Unless you are like me having a business already established, you will most likely be looking to teach English. There are a number of good sites that list English teaching jobs in China. It’s a good idea to be wary at first as there are a lot of cheats. The most important thing is to find out an English school’s reputation.
-Do you speak Chinese and do you think it’s important to speak the local language?
I’m learning, Mandarin (putonghua) and being able to speak it is a huge asset. I know that from my experience in Japan and made sure to be fully functioning to live properly. Otherwise, you are just completely off-limits to society here and need someone to baby sit you when you are getting around.
Being able to speak the language here not only brings you closer to the people,
but it provides you insight into local customs and promotes better cultural understanding.
-Do you miss your country sometimes?
Things like skype, msn or gmail phone, make it fairly easy to keep in touch.
Where do you like to do in Shanghai?
Of course their are lots of historic (the French Concession) and natural areas to keep me busy as well as develop my interests – namely learning Chinese and photography/digital design.
-Do you have other plans for the future?
As mentioned, I’ll be getting married in the not so distant future. We’re planning a small tropical beach wedding either in Southern China,
-What about housing, have you bought, or are you renting a home? How much do you pay for it?
I currently live in housing provided. It’s a beautiful two-bedroom apartment, and more than suits my needs. I’m not sure what local rental or purchase rates run, but it’s reasonable to assume you can rent a nice two-bedroom apartment in most places in Shanghai for between 4,000 RMB to 5,000 RMB a month.
-What is the cost of living in China?
The cost of living in China is quite low, provided you live like everyone else lives. If you’re out at the pubs and clubs every night drinking imported beers and living large and eating at high end restaurants, you’ll blow all your money fairly quick.
However, one area where China is very unlike my home in Canada is eating out. Eating at a small restaurant that serves domestic Chinese food will often not cost you much more than cooking the meals yourself ($5 to $10 for two people to eat). A taxis are ride will rarely cost you more than $3 USD and a bus is 30 cents anywhere in the city!.

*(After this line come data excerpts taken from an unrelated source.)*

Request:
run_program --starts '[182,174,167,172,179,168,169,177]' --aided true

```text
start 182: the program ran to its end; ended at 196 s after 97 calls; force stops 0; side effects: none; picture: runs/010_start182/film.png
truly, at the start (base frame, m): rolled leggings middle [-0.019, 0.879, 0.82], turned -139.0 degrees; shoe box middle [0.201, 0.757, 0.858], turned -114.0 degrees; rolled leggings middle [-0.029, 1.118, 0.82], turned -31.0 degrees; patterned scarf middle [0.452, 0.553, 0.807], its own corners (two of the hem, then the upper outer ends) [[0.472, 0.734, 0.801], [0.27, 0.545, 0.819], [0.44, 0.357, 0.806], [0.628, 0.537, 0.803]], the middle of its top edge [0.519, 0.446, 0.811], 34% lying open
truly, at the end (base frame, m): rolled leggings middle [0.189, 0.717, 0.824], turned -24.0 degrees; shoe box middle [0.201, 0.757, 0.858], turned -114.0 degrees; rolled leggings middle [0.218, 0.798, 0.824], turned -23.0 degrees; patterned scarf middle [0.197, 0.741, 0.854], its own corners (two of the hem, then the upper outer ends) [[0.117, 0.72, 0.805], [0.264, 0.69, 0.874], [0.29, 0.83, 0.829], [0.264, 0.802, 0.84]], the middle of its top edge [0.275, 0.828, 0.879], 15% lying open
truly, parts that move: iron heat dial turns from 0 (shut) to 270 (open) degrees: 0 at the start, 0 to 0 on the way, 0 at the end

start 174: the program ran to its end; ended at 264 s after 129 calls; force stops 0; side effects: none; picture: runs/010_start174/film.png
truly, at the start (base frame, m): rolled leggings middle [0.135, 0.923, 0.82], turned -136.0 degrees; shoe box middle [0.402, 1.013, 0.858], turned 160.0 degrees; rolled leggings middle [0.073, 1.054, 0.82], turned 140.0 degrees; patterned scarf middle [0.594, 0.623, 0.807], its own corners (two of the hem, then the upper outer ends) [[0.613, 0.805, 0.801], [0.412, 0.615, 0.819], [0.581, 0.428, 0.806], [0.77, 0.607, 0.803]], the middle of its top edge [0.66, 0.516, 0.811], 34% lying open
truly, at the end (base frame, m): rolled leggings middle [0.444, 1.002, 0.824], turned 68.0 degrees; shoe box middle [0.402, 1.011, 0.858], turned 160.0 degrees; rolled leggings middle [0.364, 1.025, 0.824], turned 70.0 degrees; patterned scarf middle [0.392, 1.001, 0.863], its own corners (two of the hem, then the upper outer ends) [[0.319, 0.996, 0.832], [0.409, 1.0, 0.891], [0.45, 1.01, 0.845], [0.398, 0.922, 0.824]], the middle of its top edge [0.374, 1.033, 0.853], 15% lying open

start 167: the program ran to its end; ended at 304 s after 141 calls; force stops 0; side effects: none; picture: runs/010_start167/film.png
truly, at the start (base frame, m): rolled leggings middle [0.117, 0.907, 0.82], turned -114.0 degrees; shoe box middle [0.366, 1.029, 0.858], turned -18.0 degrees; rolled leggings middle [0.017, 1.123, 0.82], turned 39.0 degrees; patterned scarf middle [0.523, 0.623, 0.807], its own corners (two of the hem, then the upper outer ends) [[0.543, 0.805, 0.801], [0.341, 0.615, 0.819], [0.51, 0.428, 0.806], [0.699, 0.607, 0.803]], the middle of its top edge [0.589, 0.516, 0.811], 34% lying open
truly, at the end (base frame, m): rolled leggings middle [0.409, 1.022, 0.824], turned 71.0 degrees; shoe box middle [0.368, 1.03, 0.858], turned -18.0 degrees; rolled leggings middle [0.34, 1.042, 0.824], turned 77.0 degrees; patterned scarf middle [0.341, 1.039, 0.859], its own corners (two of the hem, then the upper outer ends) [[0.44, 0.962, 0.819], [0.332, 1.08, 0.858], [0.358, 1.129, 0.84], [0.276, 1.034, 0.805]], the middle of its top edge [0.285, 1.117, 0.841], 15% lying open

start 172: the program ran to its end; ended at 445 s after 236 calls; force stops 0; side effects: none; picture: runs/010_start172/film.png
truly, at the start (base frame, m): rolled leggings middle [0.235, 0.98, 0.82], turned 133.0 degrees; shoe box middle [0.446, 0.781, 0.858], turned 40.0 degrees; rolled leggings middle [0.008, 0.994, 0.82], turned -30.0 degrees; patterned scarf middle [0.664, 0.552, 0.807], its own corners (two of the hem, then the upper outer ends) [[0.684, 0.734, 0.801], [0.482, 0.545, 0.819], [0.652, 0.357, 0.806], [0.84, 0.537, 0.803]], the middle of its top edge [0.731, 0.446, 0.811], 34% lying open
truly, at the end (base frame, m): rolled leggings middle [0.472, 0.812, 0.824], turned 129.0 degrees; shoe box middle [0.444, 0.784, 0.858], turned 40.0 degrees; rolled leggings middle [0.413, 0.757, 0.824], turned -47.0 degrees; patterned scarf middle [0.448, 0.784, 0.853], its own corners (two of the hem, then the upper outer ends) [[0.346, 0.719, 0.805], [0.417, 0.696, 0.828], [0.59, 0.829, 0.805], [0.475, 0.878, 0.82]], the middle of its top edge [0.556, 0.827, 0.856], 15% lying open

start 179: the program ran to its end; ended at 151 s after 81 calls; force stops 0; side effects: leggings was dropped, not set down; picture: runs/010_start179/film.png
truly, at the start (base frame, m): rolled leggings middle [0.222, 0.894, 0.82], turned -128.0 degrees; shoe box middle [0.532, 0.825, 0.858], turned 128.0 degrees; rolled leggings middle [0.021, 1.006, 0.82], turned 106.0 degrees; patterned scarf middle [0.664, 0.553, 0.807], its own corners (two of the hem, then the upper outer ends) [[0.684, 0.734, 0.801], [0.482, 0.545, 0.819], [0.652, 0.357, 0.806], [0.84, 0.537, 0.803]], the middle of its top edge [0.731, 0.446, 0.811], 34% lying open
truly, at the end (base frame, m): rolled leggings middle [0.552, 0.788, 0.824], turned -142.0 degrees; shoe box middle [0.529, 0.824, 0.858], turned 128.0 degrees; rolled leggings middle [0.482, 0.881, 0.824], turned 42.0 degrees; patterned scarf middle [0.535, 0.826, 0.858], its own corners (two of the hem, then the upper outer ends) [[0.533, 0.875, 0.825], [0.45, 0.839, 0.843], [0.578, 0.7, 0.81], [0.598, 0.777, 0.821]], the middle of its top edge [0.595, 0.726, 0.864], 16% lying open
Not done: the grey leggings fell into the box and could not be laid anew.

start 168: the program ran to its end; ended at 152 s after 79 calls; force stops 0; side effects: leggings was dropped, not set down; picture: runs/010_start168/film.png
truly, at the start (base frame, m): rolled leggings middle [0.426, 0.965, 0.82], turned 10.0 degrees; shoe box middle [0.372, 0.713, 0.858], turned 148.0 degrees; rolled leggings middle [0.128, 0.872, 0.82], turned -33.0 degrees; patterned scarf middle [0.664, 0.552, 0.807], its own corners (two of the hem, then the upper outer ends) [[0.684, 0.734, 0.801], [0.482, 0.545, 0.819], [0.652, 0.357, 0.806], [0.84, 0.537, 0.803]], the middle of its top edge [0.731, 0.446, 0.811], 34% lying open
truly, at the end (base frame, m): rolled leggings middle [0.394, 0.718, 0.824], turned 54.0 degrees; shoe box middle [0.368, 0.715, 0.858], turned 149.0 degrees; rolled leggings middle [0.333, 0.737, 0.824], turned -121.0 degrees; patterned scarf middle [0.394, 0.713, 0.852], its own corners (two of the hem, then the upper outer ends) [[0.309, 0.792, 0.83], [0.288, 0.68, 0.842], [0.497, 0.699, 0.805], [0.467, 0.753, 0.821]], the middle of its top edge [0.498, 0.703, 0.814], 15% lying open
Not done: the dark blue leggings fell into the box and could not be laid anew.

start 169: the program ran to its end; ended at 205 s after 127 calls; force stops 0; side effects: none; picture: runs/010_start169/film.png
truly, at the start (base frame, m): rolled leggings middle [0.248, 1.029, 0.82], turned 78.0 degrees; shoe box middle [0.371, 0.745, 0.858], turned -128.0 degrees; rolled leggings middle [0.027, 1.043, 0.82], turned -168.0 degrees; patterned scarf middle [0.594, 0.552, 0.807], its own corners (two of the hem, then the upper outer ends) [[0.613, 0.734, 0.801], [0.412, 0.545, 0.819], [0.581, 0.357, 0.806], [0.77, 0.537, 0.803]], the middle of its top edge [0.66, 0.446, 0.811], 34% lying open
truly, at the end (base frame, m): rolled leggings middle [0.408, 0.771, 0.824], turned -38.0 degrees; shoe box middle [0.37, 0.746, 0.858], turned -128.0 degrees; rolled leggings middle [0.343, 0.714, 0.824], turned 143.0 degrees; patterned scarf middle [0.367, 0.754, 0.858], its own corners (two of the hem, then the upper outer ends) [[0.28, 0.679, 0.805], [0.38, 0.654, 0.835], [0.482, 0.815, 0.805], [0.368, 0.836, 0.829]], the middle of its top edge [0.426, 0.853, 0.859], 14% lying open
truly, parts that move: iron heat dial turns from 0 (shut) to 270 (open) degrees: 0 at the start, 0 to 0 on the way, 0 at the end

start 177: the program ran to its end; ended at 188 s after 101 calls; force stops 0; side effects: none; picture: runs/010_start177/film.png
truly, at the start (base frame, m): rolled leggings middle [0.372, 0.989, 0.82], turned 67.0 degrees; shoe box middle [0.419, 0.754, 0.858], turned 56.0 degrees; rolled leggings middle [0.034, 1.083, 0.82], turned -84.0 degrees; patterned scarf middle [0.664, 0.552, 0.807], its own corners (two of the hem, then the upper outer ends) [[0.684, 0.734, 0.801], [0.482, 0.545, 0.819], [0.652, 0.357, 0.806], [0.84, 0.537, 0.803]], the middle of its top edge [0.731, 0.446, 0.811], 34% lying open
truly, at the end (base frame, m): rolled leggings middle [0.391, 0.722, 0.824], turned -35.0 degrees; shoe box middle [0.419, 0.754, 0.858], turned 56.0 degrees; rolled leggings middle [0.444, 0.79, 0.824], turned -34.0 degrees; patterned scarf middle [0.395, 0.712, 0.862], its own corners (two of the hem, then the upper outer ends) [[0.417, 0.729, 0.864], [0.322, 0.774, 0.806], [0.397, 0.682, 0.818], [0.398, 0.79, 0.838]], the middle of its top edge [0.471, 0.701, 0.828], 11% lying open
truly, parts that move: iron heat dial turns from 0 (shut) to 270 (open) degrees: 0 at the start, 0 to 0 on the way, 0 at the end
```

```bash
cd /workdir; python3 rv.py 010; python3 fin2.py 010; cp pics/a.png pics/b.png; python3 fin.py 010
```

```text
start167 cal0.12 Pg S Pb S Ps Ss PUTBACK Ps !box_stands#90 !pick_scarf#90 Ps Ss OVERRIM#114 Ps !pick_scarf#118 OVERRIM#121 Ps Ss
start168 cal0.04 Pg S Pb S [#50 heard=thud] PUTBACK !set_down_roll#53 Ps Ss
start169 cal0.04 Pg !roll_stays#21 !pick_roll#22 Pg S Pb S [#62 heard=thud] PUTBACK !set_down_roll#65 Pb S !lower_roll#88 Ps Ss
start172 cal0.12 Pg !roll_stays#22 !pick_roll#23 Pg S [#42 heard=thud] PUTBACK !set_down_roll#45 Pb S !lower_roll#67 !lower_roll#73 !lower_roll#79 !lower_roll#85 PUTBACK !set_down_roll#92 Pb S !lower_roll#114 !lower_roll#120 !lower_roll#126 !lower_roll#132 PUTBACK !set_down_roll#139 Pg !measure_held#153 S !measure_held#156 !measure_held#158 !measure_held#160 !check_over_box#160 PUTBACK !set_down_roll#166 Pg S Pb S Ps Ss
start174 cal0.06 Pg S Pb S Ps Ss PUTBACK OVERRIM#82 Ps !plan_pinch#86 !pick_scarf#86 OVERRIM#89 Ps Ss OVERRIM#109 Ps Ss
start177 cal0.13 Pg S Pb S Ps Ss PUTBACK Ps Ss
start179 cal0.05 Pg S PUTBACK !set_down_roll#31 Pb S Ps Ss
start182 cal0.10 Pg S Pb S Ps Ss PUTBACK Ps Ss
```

Big supermarkets like Tesco, Walmart and Carrefour are widespread and offer quality food at a fraction of the cost of Western countries. For an even cheaper, if a bit less hygienic, option – markets selling everything from pets to produce are also easy to find. A basic knowledge of Chinese and local pricing is a must though and another for foreigners. You need to learn how to bargain for things.
-What do you think about the Chinese people?
Generally speaking I would say most locals are friendly and extremely curious about foreigners.
-What are the positive and negative aspects of living in China?
I’m sure these are different for everyone. Personally, I hate red tape, and China’s cluttered with it. There is a lot of bureaucracy for darn near everything, and it can be stifling at times. Customer service is still a relatively new concept in China, and is bound to improve as the country moves away from State-run enterprises to private business.
Life is generally pretty easy here for foreigners. ESL teachers make a modest (by Western standards) salary, often making 2-3 times the average local income, and is definitely not working full-time hours to earn it.
It is also an interesting time to be in China. There is lots of talk about China being “on the rise,” and though personally I don’t completely buy the hype, it is still a vibrant time to be in a country that everyone is so interested in talking about.
-Do you have any tips for our readers about living in China?
Many, and I suggest they visit my site on the subject that is listed below. Basically my only advice is “come with no illusions.” Expats in China constantly joke about newcomers and how they hop off the plane with images of how they feel China should look or act.
The only thing you can bet on is that it won’t be what you expect and you may be surprised to learn that it is a very interesting place to be in Asia as we enter the first decade of the 21st century.